September 05, 2021 6 min read

1 Comment

Baby shoes

By mixed-media artist and editor of The Ekphrastic Review Lorette C. Luzajic.

 

Has your writing practice become too predictable? Do you feel like you are always telling the same story, in the same way?

Writers can flex their creativity muscles and strengthen their craft by taking their words in new directions. 

Short fiction writers might stimulate imagination by trying poetry on for size, or by taking a writing workshop. Reading short fiction by other authors is another great way to improve your own. Writing in another genre, like science fiction or horror, can be a great experience, too. 

You can also stretch your wings by writing different styles or forms of short stories.

We have long defined short fiction as stories that can be read in one sitting. Poetry has dozens of forms—the pantoum, the sonnet, the couplet, the haiku-—but prose doesn’t work that way.

Or does it?

Here are 11 short story forms to try...

1. Flash Fiction

There's no consensus on the world length of a short story, but traditionally, most were at least a few thousand words. Once a story got to 10 thousand or longer, it became a “novella” or a short novel.
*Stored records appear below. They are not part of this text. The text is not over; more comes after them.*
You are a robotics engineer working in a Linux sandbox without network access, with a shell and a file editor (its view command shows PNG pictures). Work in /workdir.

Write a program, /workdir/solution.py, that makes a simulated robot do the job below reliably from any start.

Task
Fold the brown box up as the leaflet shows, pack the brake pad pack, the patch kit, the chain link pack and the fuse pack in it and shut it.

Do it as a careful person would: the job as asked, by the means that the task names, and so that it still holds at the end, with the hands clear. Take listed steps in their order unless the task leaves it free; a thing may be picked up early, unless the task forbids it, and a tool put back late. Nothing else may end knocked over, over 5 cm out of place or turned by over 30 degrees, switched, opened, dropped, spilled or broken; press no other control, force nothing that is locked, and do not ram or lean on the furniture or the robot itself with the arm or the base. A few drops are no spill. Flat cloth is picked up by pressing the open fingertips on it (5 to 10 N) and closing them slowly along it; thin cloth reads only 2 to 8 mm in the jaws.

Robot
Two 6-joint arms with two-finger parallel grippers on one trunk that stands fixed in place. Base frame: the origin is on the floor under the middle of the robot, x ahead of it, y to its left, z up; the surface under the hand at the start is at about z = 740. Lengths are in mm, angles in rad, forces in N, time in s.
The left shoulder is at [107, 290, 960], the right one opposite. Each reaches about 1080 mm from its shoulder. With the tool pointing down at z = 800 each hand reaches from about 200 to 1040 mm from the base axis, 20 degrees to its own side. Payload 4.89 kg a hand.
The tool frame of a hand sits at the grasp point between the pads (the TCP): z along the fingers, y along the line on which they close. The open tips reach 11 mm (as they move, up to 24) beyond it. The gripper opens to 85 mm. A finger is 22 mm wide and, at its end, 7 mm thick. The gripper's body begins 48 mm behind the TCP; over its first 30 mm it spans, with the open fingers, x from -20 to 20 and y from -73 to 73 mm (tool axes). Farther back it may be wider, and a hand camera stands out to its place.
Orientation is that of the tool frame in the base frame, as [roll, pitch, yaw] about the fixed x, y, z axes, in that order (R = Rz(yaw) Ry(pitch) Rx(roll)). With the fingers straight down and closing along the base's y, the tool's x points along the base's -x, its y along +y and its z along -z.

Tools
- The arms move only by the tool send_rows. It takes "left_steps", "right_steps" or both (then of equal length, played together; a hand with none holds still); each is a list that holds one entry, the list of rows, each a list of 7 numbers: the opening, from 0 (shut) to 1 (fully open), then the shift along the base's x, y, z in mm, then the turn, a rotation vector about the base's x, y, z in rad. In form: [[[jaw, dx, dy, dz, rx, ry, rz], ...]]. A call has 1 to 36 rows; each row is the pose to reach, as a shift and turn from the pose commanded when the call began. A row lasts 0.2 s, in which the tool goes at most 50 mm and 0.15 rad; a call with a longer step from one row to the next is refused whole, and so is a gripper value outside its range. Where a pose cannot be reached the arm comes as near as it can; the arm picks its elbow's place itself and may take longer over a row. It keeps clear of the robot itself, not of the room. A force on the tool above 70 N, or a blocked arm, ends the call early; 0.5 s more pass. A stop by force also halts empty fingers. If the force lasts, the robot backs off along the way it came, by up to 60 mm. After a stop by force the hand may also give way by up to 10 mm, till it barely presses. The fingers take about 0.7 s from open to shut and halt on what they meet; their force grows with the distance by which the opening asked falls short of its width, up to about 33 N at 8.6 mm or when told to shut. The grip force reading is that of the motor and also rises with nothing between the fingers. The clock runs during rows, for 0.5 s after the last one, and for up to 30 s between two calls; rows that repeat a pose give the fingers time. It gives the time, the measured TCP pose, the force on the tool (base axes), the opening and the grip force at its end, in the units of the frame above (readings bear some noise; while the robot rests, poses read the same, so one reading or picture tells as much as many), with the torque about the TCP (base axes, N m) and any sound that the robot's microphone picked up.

Flash fiction is also loosely defined with varying word counts, but is usually under 1000 words. A flash story should be just that—a flash. A flash of insight, a flash of lightning, a flash flood, and never a flash in the pan! 

Flash stories have a small word count but a big impact. Writing one is a great exercise in separating the wheat from the chaff.

2. The Micro

Microfiction is the new kid on the block, taking flash fiction down to size. Can a story be reduced to its essence, with nothing superfluous? What kind of feats of imagination and craft would it take to make a story under 400 words complete?

Microfiction is usually defined by word count but it can be helpful to define it as a story of themicrocosm.Forget the Big Story and the universe and all its complexities for now, and zoom right in to find the story in the smallest detail.

Instead of many events or conversations, instead of sequences of insights and activities, focus on the meaning of what’s in front of you.

3. The Drabble

How low can you go? If 300 words seems like an exercise in excision, could a 100 word story make the cut?

The drabble started in the 80s, established by Birmingham University’s Science Fiction Society. They borrowed the term from Monty Python, a game of the same name, where the winner would be the first to write a complete novel.

In the real world, writing a complete story in 100 words could be the winning formula.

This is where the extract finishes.